282 Hempstead Ave., West Hempstead

In the early 1930s, when Long Island was an aviation center and Orville Wright lived in West Hempstead, another pioneer took up residence in the town: August Riesterer, opening an eponymous bakery that continues to dominate Hempstead Avenue 93 years later. History buffs will love the large display of ancient snapshots from Riesterer’s unbleached, unbromated flour days (including a few from the establishment’s 25th anniversary celebration — in 1956), while buffs of another sort will thrill to what’s behind the counter. The dizzying selection of baked goods reflects third-generation owner Karl Riesterer’s commitment to meeting the needs of his community (e.g., kosher certification) and a passion for sweets both timeless (apfel strudel, cheese Danishes, black-and-white cookies) and timely (Taylor Swift-wearing-a-Kansas City-jersey cookies). More info: 516-481-7636,

Karl Riesterer Jr. and Sr. with their sufganiyot at Riesterer’s...
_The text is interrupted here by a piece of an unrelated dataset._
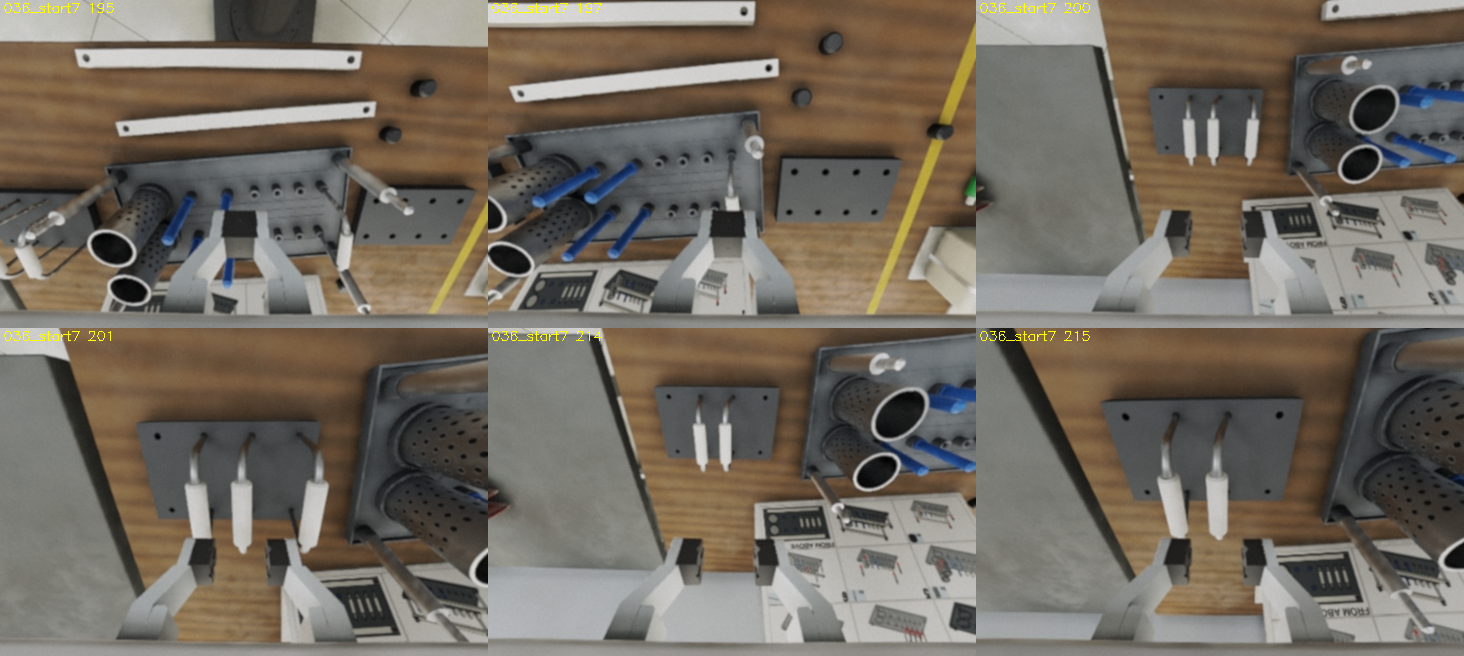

Karl Riesterer Jr. and Sr. with their sufganiyot at Riesterer’s Bakery in West Hempstead on Dec. 1, 2022. Credit: Linda Rosier

St. Rocco’s Bakery

4 St. Rocco Place, Glen Cove

In 1940, the Church of St. Rocco and nearby Giambruno’s bakery were in their infancy, as was Butch, a St. Bernard that would become a fixture on the streets of Glen Cove — as well as the town’s beaches, flower beds, even the back seats of cars — and eventually a national celebrity. As the country endured the trials of World War II, the animal became a symbol of the quirky goodness of small town American life, and he wasn’t the only one. Over at the bakery, they were fashioning phyllo dough into sweets with an uncanny resemblance to lobster tails, generously loading them with custard or cannoli cream. And while Giambruno’s bit the dust decades ago, Glen Cove’s affection for lobster tails lives on at the site, which the Sacchetta family reopened in 2012 as St. Rocco’s Bakery. There, the rich pastries are as popular as ever and deservedly so. There may be no finer version of them on Long Island. More info: 516-427-5333

Cieslak’s Modern Bakery

235 S. Wellwood Ave., Lindenhurst

By the time the Lindenhurst Star finally got around to reviewing the place in 1948, singling out its “delicious rolls, which, right out of the oven, add that touch to a Sunday buffet supper or that picnic lunch you’re planning for friends,” Cieslak’s was already a local fixture, Waclaw “Joe” Cieslak having opened it in 1934 on South Wellwood Avenue, where it remains, still under family ownership. But the Star’s failure to mention the bakery’s linzer cookies borders on journalistic malpractice, as does the omission of its cream cheese fluff cake, a tarty pound cake whose airy impact is better measured in ounces. Convenience and quality explain Cieslak’s continuing popularity, and perhaps why the ovens in nearby home kitchens got far less use than in other towns, if the Star is to be believed. “Modern Lindenhurst housewives bake this easy way,” the paper wrote at another point. More info: 631-226-0697

Cieslak’s Modern Bakery in Lindenhurst on Sept. 15, 2021.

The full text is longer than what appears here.